The invention has been described broadly and generically herein. Each of the narrower species and subgeneric groupings falling within the generic disclosure also form part of the invention. This includes the generic description of the invention with a proviso or negative limitation removing any subject matter from the genus, regardless of whether or not the excised material is specifically recited herein.
In addition, where features or aspects of the invention are described in terms of Markush groups, those skilled in the art will recognize that the invention is also thereby described in terms of any individual member or subgroup of members of the Markush group.
All publications, patent applications, patents, and other references mentioned herein are expressly incorporated by reference in their entirety, to the same extent as if each were incorporated by reference individually. In case of conflict, the present specification, including definitions, will control.
Other embodiments are set forth within the following claims.

Claims

1. A method of determining a prognosis for a subject diagnosed with a leukemia comprising: i) measuring the level of caspase-3 present in a biological sample from said subject; ii) measuring the number of circulating lymphocytes in a biological sample of peripheral blood from said subject; iii) calculating a caspase-3 index by normalizing the measured caspase-3 level to the number of circulating lymphocytes; and iv) diagnosing the subject as having a poor prognosis wherein the caspase-3 index is greater than a specified cut-off value.

2. The method of claim 1, wherein the biological sample is blood serum or plasma.

3. The method of claim 1, wherein the leukemia is selected from the group consisting of: chronic lymphocytic leukemia, acute lymphoblastic leukemia, acute myelogenous leukemia, chronic myelogenous leukemia, hairy cell leukemia, T-cell prolymphocytic leukemia, large granular lymphocytic leukemia and myelodysplastic syndrome.

4. The method of claim 3, wherein the leukemia is B-cell chronic lymphocytic leukemia.

5. The method of claim 4, wherein the cut-off value is at least 8 pmol/min/100 lymphocytes.

6. The method of claim 3, wherein the leukemia is acute myelogenous leukemia.

7. The method of claim 6, wherein the cut-off value is at least 14 pmol/min/1000 lymphocytes.

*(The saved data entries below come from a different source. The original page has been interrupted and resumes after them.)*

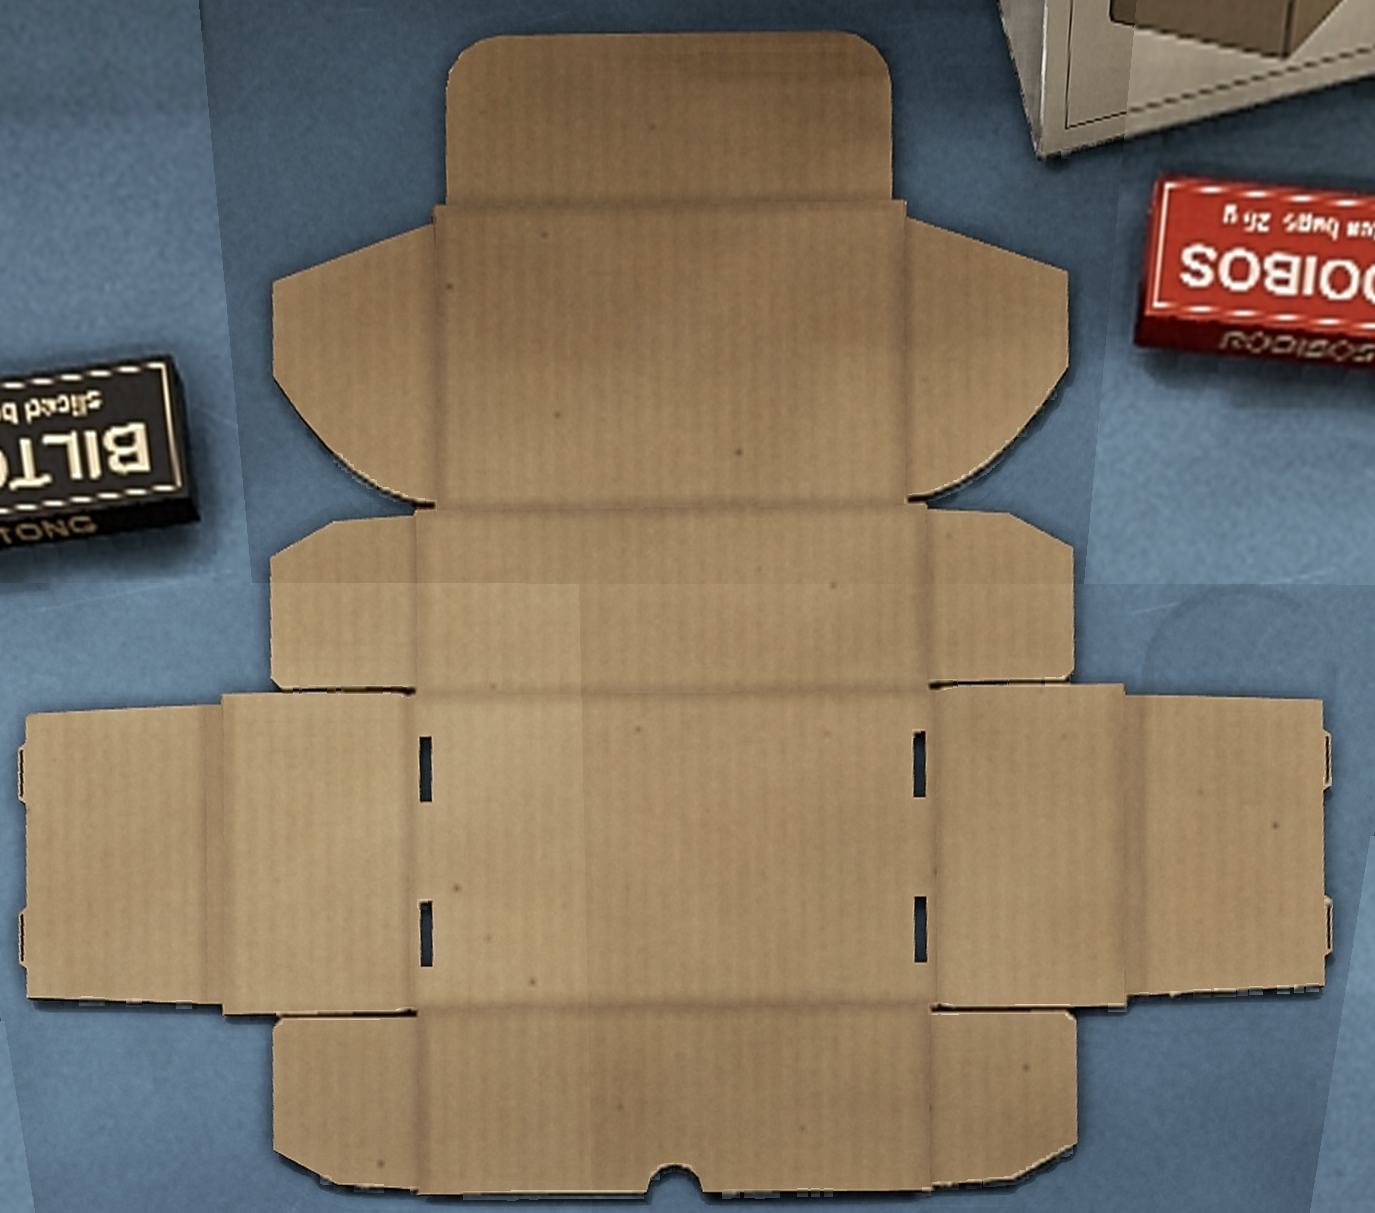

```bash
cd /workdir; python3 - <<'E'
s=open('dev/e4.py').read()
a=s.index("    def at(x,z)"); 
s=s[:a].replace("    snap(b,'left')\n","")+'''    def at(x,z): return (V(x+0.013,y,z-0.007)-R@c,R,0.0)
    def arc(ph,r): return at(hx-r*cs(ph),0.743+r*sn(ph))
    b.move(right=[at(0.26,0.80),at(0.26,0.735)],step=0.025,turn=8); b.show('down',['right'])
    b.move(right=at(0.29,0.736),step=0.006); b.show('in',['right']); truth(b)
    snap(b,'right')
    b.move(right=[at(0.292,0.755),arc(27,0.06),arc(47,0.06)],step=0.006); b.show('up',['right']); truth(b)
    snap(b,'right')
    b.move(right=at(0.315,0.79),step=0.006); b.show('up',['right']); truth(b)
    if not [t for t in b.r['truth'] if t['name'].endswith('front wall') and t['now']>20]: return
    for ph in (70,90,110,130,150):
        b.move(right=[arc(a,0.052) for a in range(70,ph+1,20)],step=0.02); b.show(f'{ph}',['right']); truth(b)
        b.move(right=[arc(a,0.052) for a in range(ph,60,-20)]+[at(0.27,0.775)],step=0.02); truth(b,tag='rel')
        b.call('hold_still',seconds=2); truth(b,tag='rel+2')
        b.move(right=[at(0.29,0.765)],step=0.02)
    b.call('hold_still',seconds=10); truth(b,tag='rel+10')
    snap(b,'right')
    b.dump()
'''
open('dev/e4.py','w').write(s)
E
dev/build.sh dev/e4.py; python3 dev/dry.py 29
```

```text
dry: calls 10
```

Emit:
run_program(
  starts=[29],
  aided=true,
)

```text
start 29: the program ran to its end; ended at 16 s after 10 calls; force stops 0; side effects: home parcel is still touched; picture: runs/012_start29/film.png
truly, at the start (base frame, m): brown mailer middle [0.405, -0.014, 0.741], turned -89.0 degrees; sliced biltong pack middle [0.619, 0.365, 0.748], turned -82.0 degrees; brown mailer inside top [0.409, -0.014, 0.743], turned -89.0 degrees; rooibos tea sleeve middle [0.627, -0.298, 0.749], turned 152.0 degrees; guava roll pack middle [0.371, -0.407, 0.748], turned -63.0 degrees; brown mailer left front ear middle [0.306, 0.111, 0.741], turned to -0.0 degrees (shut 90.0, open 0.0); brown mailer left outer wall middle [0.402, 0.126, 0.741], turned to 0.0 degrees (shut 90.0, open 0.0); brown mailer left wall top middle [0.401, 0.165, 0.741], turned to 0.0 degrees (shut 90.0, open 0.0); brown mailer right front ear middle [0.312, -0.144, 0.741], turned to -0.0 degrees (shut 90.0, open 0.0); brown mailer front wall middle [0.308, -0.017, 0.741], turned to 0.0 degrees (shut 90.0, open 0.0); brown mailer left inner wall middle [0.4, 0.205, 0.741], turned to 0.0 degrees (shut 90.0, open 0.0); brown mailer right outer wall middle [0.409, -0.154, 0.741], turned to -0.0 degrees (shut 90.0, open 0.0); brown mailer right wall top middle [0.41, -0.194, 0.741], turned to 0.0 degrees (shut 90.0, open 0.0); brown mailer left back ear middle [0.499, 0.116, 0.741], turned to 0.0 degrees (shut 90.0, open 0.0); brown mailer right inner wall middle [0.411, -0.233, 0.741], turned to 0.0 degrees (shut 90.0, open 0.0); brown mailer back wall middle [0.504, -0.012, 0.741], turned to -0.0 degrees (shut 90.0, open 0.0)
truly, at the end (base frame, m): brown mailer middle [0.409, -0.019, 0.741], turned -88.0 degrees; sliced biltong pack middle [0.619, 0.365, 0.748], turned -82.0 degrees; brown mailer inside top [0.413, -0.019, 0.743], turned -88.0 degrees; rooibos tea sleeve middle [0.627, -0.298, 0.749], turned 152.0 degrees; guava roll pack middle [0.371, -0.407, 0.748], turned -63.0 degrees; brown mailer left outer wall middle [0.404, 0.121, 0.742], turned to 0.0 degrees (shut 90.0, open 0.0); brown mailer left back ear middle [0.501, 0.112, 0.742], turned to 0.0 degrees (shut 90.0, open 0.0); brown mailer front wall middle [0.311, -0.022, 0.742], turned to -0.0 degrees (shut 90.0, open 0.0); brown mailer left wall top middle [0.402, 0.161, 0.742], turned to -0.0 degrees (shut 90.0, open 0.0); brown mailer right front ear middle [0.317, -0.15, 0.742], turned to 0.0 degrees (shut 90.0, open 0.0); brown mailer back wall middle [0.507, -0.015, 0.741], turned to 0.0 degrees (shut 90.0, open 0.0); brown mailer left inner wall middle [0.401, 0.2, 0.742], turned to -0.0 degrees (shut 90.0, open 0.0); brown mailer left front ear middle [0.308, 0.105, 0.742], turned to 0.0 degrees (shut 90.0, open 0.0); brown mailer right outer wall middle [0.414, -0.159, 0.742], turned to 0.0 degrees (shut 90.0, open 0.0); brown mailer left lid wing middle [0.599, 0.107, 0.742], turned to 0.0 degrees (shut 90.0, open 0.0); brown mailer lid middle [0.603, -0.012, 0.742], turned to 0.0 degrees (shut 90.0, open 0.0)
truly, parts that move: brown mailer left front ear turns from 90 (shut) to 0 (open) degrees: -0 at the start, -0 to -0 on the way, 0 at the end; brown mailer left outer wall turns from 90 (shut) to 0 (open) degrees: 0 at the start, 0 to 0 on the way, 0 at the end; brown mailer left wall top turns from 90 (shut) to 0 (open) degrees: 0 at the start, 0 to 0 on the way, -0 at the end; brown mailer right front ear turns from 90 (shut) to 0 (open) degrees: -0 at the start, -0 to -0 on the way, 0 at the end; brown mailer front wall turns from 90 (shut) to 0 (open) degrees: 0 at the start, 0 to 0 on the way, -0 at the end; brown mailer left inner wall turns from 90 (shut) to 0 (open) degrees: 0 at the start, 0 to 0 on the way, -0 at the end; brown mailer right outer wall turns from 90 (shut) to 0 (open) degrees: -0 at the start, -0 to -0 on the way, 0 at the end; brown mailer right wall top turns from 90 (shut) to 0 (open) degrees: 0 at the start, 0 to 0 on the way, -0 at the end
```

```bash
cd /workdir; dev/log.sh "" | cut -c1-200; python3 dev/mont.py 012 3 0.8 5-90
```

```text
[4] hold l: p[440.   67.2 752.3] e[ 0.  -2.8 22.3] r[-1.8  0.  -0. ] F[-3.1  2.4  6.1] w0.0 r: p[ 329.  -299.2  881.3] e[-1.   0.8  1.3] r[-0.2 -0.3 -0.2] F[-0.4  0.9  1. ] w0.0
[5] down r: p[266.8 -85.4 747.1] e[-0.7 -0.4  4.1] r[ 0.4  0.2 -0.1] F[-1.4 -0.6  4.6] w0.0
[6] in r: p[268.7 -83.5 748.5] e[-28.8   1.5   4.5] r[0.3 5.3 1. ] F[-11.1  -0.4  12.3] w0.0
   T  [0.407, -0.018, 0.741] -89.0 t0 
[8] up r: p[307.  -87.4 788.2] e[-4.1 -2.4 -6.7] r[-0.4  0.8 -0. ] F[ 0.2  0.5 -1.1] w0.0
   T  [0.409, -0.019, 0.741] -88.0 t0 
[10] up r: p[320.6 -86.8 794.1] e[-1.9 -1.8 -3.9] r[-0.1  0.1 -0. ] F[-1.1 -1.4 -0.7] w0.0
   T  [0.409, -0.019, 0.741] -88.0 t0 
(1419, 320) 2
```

8. The method of claim 1, wherein the poor prognosis is reduced survival time.

9. The method of claim 1, wherein the level of caspase-3 is measured by the amount of caspase-3 protein present in the biological sample or the amount of caspase-3 enzymatic activity present in the biological sample.

10. The method of claim 9, wherein the amount of caspase-3 enzymatic activity present in the biological sample is measured by an assay comprising a caspase-3 peptide substrate.

11. The method of claim 10, wherein the substrate comprises the peptide DEVD.

12. The method of claim 11, wherein the substrate is the peptide DEVD is linked to the fluorescent moiety 7-amino-4-methylcoumarin (AMC), 7-amino-4-trifluoromethylcoumarin (AFC) or the colorimetric moiety p-nitroanilide (pNA).